Each briefing required by subsection (a) and report required by subsection (b) shall be prepared in accordance with—

(1) the information quality guidelines of the Department of Energy that are relevant to the clear and complete presentation of the matters described in subsection (c); and

(2) best practices of the Government Accountability Office and relevant industries for cost estimating, if appropriate.

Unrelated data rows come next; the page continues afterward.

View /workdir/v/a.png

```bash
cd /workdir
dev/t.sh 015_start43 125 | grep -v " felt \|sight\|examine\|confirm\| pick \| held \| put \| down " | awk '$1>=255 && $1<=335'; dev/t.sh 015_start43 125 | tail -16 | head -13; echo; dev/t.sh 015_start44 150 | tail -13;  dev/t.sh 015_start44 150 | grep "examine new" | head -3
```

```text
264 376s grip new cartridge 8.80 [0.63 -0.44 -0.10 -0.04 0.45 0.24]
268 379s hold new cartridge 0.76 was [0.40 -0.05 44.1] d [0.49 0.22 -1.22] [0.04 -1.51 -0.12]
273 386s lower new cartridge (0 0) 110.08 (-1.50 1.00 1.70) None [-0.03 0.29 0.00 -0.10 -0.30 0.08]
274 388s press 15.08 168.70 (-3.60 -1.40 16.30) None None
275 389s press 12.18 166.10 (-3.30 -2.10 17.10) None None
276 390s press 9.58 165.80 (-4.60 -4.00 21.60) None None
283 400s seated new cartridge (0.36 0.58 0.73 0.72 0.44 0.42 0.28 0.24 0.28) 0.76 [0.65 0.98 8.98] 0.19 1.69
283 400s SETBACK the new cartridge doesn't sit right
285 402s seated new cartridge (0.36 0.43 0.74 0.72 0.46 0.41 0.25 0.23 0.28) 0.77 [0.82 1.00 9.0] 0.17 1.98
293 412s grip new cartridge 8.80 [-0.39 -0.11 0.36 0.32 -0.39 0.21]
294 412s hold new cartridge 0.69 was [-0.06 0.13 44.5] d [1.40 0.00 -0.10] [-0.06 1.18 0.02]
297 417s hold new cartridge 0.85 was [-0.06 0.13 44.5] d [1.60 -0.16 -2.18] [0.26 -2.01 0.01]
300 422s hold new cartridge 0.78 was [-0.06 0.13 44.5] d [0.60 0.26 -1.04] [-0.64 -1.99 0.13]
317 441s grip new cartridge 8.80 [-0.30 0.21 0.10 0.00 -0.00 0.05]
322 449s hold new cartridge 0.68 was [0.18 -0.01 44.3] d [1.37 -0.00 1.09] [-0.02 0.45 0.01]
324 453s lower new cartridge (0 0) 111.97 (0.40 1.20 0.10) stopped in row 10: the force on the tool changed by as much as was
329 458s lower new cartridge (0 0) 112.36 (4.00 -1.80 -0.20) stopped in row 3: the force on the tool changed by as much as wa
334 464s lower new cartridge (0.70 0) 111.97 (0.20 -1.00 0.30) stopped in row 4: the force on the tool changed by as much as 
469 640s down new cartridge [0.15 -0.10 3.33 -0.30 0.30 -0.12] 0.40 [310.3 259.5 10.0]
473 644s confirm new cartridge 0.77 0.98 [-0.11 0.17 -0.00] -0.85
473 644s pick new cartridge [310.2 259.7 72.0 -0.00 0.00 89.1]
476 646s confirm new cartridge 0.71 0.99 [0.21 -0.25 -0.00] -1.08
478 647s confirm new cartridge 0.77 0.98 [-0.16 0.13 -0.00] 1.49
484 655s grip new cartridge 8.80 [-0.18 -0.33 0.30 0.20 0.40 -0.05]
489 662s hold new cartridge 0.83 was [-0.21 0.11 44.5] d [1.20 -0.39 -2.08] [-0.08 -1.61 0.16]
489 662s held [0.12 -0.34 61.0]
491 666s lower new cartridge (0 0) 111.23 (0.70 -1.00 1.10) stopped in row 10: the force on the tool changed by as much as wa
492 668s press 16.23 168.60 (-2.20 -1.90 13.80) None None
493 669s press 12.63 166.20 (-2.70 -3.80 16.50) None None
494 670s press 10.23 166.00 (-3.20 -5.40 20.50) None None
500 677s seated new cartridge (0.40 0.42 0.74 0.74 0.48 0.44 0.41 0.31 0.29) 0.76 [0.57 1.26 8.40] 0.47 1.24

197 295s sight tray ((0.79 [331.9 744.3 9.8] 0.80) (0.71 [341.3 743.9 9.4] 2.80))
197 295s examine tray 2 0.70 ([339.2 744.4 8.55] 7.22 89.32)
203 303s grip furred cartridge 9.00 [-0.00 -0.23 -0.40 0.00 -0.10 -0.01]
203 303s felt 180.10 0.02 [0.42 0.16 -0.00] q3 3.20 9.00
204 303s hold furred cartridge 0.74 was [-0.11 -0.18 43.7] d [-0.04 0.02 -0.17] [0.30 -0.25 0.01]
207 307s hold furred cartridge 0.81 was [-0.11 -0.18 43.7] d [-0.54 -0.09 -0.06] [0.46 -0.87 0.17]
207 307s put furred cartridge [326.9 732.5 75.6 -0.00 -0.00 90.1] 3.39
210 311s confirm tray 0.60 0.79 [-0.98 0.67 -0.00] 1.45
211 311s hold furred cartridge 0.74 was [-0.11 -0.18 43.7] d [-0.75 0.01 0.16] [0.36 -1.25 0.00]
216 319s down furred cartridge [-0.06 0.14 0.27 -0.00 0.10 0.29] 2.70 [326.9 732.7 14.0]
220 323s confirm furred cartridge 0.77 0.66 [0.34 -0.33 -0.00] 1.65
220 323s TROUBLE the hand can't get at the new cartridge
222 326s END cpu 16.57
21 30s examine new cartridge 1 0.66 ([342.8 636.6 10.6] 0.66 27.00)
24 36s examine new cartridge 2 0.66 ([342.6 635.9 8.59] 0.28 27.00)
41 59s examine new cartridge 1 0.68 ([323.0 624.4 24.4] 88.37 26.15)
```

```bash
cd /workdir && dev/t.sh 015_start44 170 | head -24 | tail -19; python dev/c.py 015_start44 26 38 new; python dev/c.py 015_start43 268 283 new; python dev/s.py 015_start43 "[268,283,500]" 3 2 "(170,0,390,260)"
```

(e) Review of reports by Comptroller General of the United States

(1) Initial review

The Comptroller General of the United States shall provide a briefing to the congressional defense committees that includes a review of each report required by subsection (b) not later than 180 days after the report is submitted to such committees.

(2) Comprehensive review

(A) Determination

The Comptroller General shall determine, in consultation with the congressional defense committees, whether to conduct a comprehensive review of a report required by subsection (b).

(B) Submission

The Comptroller General shall submit a comprehensive review conducted under subparagraph (A) of a report required by subsection (b) to the congressional defense committees not later than 3 years after that report is submitted to such committees.

(C) Elements

A comprehensive review conducted under subparagraph (A) of a report required by subsection (b) shall include an assessment, based on the most current information available, of the following:

(i) The actual cost savings achieved compared to cost savings estimated under subsection (c)(1), and any increased costs incurred under the contract that were unexpected or uncertain at the time the contract was awarded.

(ii) Any disruptions or delays in mission activities or deliverables resulting from the competition for the contract compared to the disruptions and delays estimated under subsection (c)(4).

(iii) Whether expected benefits of the competition with respect to mission performance or operations have been achieved.

(iv) Such other matters as the Comptroller General considers appropriate.

(f) Applicability

(1) In general

The requirements for briefings under subsection (a) and reports under subsection (b) shall apply with respect to requests for proposals issued or contracts awarded, as applicable, by the Administrator during fiscal years 2019 through 2022.

(2) Naval reactors

The requirements for briefings under subsection (a) and reports under subsection (b) shall not apply with respect to a management and operations contract for a Naval Reactor facility.

(Pub. L. 107–314, div. D, title XLVIII, §4807, as added Pub. L. 115–232, div. C, title XXXI, §3131(a), Aug. 13, 2018, 132 Stat. 2298.)